Another limitation of this study is the intrinsic cognitive load. ICL was not taken into account in this study because the tasks to be learned in the tutorial were considered trivial, and ECL has been identified in the literature as the most important factor influencing CL. In follow-up studies dealing with actual safety training or other more complex tasks, both ICL and GCL should be considered. Firstly, this is because the GCL items describe the subjective increase in procedural, conceptual and content knowledge [44], which was not needed for our study, but can describe the success of the intervention in safety training. Secondly, according to both Leppink et al. [43] and Andersen and Makranksy [44], the ICL items are designed for topic-specific assessment (e.g., “The topic/topics covered in the activity was/were very complex”). Again, this was not important for our study, but may be very relevant for studies with training scenarios, e.g., in mining [86] or construction [87]. CL has not yet been measured in the studies mentioned above. However, since, according to our data, CL can vary for apprentices and professionals, and the work in virtual space and the content to be learnt in these studies is considerably more complex than in our study, we recommend that ICL and GCL also be measured for safety training courses of this type. Furthermore, it is important for such studies to find suitable variables and methods for measuring CL. A selection of suitable variables/procedures for decision-making can be found in Skulmowski [84].
A further limitation of the study is that we have not yet understood the extent of the influence of the degree of reality in the representation of the tutorial. Makransky et al. [40] argue that although immersive virtual environments can enhance a topic and increase the sense of presence, this does not necessarily have to be related to the learning objective and therefore requires unnecessary ECL. However, it is also clear from the qualitative responses that auditory and visual effects (e.g., the train passing through) were perceived positively. Wolfartsberger et al. [34] suggest that a compromise should be found between entertainment and learning success. Skulmowski and Rey [85] found a higher load on the ECL with more realistic representations in VR, but also better retention of learning material, which is a contradiction. Where possible, they recommend using realistic imagery to focus the user’s attention on important content.
We assume that a high degree of realism is required for safety training in the railway sector in order to experience realistic scenarios. However, for a tutorial to learn the controls, the degree of realism of the virtual world could be adapted to the user’s prior knowledge.
Also, we found that apprentices had significantly higher CL values compared to professionals (see Table 4, MCLSVE score).

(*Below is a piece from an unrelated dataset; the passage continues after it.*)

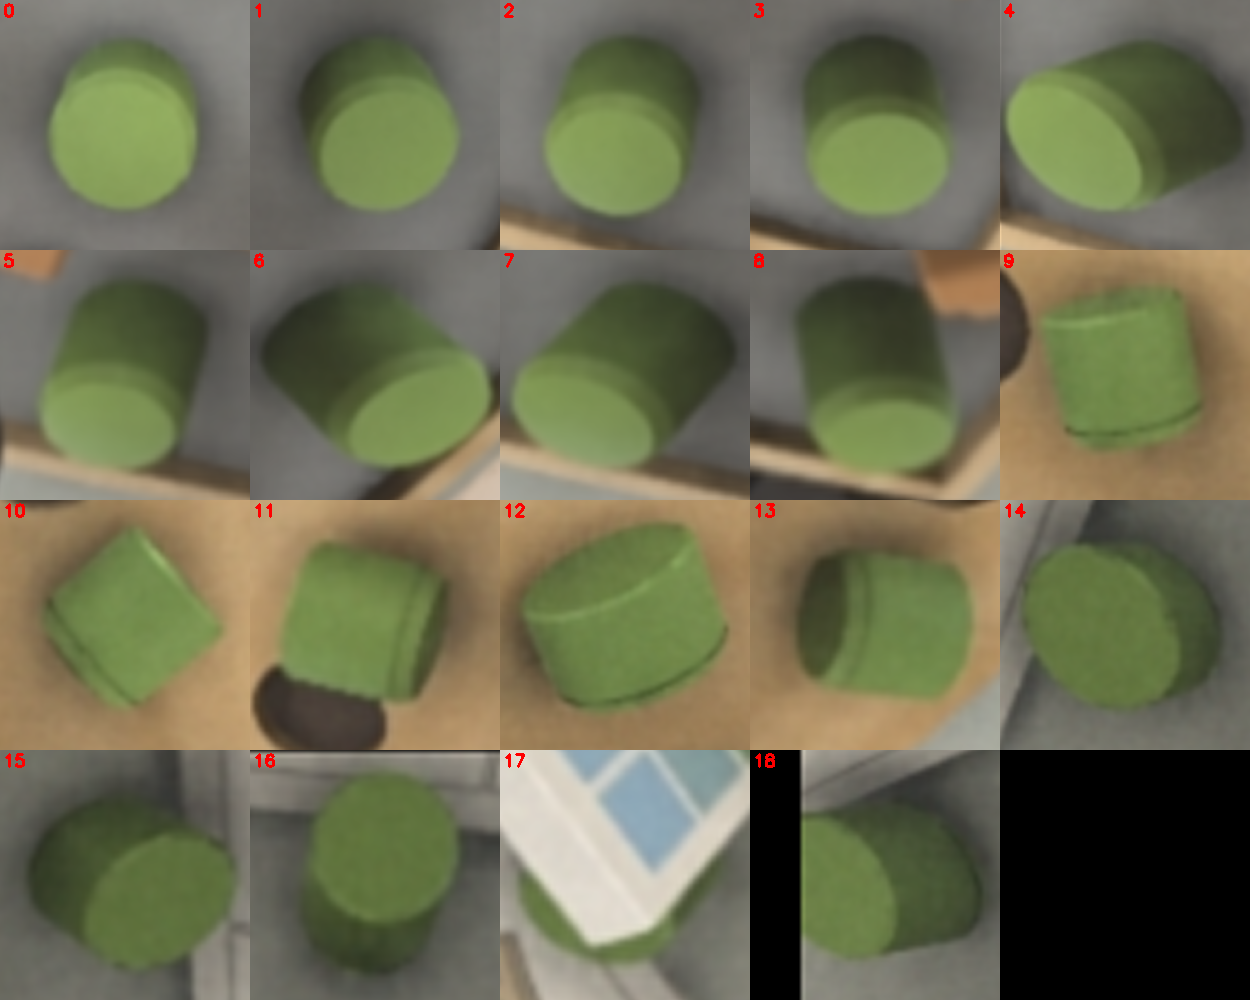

This cannot be attributed to a lack of previous experience with VR glasses, as more apprentices (19 people) than professionals (16 people) reported previous experience with VR. It should therefore be investigated whether the virtual environment and its design could have an influence here. This is because either the novelty of the virtual elements (tracks, railroad, tools) or their detailed graphic representation could have resulted in a possible overload. Experienced professionals may have experienced less cognitive overload as they were already familiar with the virtual elements. This is also shown by the qualitative data (Table 5). Here, the professionals reported back that the tutorial could have been even more comprehensive in terms of the functions or tasks shown, which does not indicate maximum cognitive load. Skulmowski and Rey [85] were able to show that it is possible to influence cognitive load due to different graphic details. Thus, we recommend that future studies could also vary the degree of realism in order to examine the interaction between condition and educational status in a more controlled way.

6. Conclusions

The aim of the study was to empirically test different interaction designs for iVR controllers during an iVR tutorial in a working environment using quantitative and qualitative methods. Factors like different interactions with controllers and presumptions in humans, such as age, are overlooked if we look at meta-analytic research or systematic reviews [1,2,3,4,5,6,7,8,9]. To close the research gap, we conducted a study in which we empirically determined which mapping conditions of the iVR controller were more intuitive and effective for people with different educational statuses (age groups). For this purpose, an iVR tutorial for safety iVR training was developed that introduced users to different functions by guiding them step by step and supporting them in different ways. With the help of action theory [21], the actions to be learnt were subdivided in such a way that they could be learnt step by step, practiced, and eventually become routine, thus keeping the cognitive effort low. In addition, cognitive load was minimized by using information design principles from CLT, such as the use of multiple modalities and the use of cue stimuli. Finally, the use of a virtual agent was designed to promote motor learning through demonstration and explanation.
Significant differences in cognitive load and objective as well as subjective usability showed that mapping control is unsuitable for apprentices, whereas it is recommended for professionals. In the experience of the iVR tutorial, differences in intrinsic motivation were found between the two target groups, independent of the control. Due to our study, the results by Zhang and Song [10] may be enhanced in the future, because not only dimensions like style (e.g., realism), perspective, color, feel, sound of cues, music or dialogue are important. Also, differences in interaction technology seem to be important factors when it comes to sensory cues. Further studies will show if our results will be verified or falsified. Also, we will see if the evaluation of tutorials in areas other than public transport safety training will show the same results or not.

Supplementary Materials

The following supporting information can be downloaded at: Video S1: https://tube.switch.ch/videos/XQxDqKdsy8; Video S2: https://tube.switch.ch/videos/tNSrvklLbw. All accessed on 8 June 2024.

Author Contributions

Conceptualization, A.U. and O.C.; methodology, A.U., P.V.M., S.G., P.D. and O.C.; software, A.U., P.V.M., S.G., P.D. and O.C.; validation, A.U., S.G., P.D. and O.C.; formal analysis, A.U. and O.C.; investigation, A.U., P.V.M. and O.C.; resources, S.G., P.D. and O.C.; writing—original draft preparation, A.U. and O.C.; writing—review and editing, O.C. and P.V.M.; visualization, A.U.; supervision, O.C.; project administration, O.C. and S.G.; funding acquisition, O.C. and S.G. All authors have read and agreed to the published version of the manuscript.

Funding

This research was funded by SBB Research Fund on management in the transport sector represented by the Institute for Systemic Management and Public Governance (IMP-HSG) at the University of St. Gallen, Dufourstrasse 40a, 9000 St. Gallen.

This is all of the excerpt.